Tuesday, May 19, 2009

What's The Bloomin' Truth? - BTSH Around The House Tip of the Week

Many botanists believe that May is the ideal time to plant flowers and herbs, so how do you decide what to plant?

Now that the May long weekend has come and past, most believe that it is now safe to dive into your gardening. The risk of frost is minimal for this time of year, and the urge to be outside can be overwhelming. So, where do you start?

First, you need to decide if you want to plant perennials (plants that return year over year), annuals (plants that do not return each year), or a combination of both. Annuals are great for planters, but that doesn’t mean to you need to avoid these in your gardens. Of course, the more perennials in your garden, the less maintenance required each spring.

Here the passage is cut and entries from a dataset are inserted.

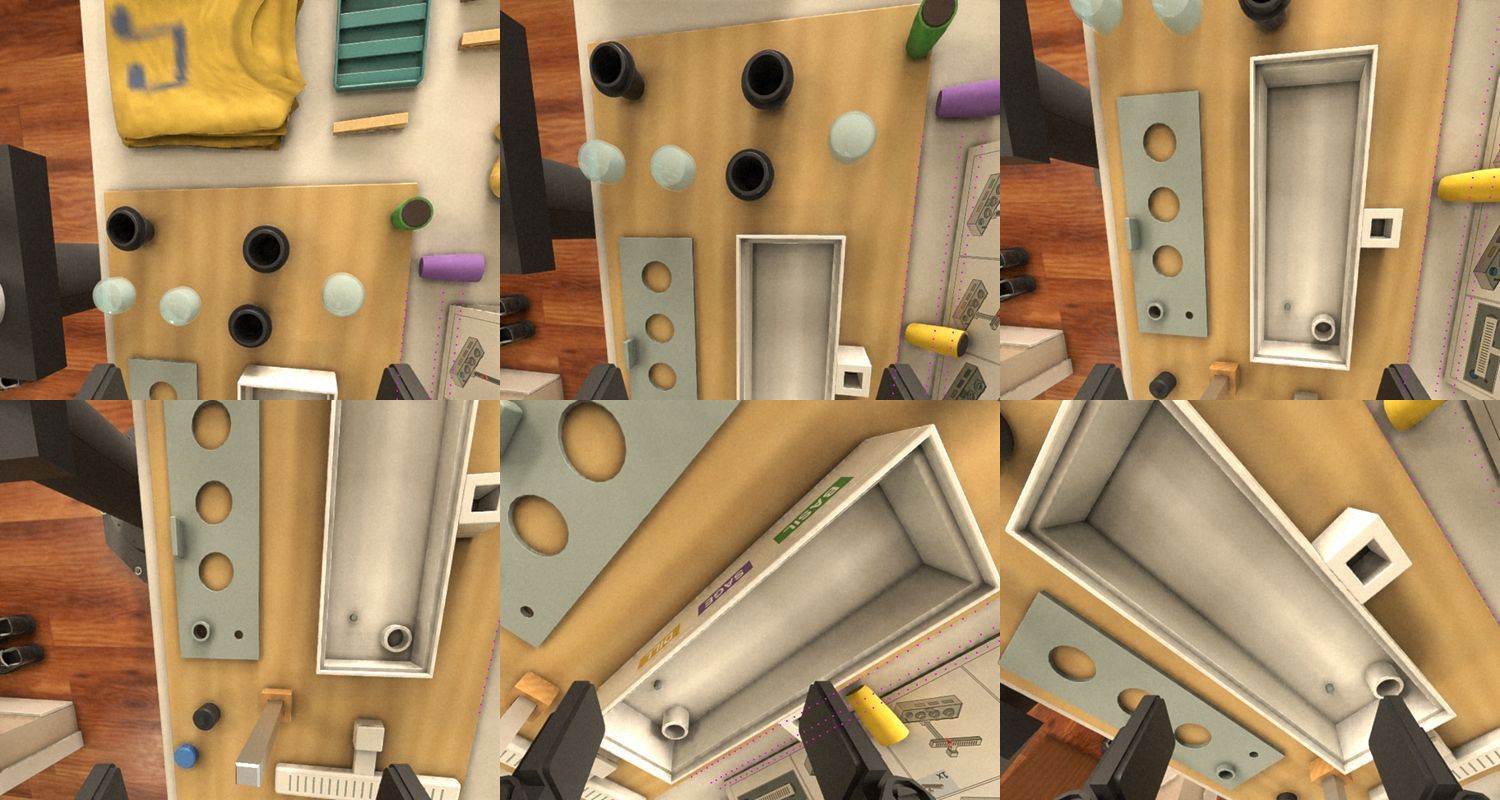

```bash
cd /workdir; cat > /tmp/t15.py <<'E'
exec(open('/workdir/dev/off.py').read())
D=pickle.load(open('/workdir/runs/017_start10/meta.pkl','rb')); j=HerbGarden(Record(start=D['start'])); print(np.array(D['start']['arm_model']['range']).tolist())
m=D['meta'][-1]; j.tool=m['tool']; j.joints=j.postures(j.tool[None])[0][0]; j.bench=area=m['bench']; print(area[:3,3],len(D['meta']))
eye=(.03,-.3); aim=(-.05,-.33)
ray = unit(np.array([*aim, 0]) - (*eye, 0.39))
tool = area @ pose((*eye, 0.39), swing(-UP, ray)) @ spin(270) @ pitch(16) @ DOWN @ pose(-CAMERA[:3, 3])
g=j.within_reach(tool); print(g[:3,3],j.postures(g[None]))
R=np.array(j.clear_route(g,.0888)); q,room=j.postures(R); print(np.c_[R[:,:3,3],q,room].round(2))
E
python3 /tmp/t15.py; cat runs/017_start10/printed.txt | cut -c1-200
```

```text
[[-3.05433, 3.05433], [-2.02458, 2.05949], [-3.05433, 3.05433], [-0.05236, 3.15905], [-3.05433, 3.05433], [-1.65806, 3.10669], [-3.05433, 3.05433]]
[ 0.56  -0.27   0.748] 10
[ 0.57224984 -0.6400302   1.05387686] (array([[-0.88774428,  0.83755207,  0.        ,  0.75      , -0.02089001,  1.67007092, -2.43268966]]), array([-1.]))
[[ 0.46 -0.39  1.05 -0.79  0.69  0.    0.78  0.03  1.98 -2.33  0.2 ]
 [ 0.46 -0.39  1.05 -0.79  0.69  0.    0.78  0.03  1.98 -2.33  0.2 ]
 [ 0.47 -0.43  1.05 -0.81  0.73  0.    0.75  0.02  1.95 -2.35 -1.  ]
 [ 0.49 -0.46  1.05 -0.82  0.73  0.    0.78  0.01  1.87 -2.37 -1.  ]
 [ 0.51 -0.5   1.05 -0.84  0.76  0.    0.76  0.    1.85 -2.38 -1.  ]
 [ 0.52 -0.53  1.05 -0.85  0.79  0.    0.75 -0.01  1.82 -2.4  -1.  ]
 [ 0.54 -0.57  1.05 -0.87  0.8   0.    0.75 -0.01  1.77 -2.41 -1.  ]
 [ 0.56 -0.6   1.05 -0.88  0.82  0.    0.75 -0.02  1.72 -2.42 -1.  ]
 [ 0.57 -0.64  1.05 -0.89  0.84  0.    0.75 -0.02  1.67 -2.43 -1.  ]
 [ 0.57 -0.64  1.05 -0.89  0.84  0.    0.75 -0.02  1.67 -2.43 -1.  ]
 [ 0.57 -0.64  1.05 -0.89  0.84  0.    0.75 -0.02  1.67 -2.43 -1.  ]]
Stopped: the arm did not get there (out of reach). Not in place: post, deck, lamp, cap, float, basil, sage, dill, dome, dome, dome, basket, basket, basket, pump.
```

Colour—just as you would in your home, choose plants whose colours compliment each other. For example, mix lavender with daffodils, and blue iris’ with marigolds, just to name a couple.

Contrast—be sure to have a variety of sizes and shapes of plants to help fill out your garden. It is always best to have your taller plants towards the back of the garden, and your shorter ones in front. This will make fore a great look aesthetically, and will prevent your larger flowers from blocking the sun from your smaller ones.

Growing Conditions—Determine whether your garden is full sun, full shade, or partial sun (meaning that it only gets a few hours of sun each day). Be sure to choose plants that are ideal for your conditions.

Some great perennials to plant now include African daisy, gladiolus, dahlias, lilies, and lavender. Plant your warm-season annuals in May as well, including begonia, chrysanthemum, geranium, marigold, petunia and verbena.

May is also a great time to plant your fresh herbs. Most herbs are perennials, and are a great addition to any garden. They add attractive greenery to your garden, while also adding fresh flavour to your meals.

Apartment bound without a garden? Consider planting your own urban garden! Use the same techniques discussed, but on a smaller scale, using planters and window boxes.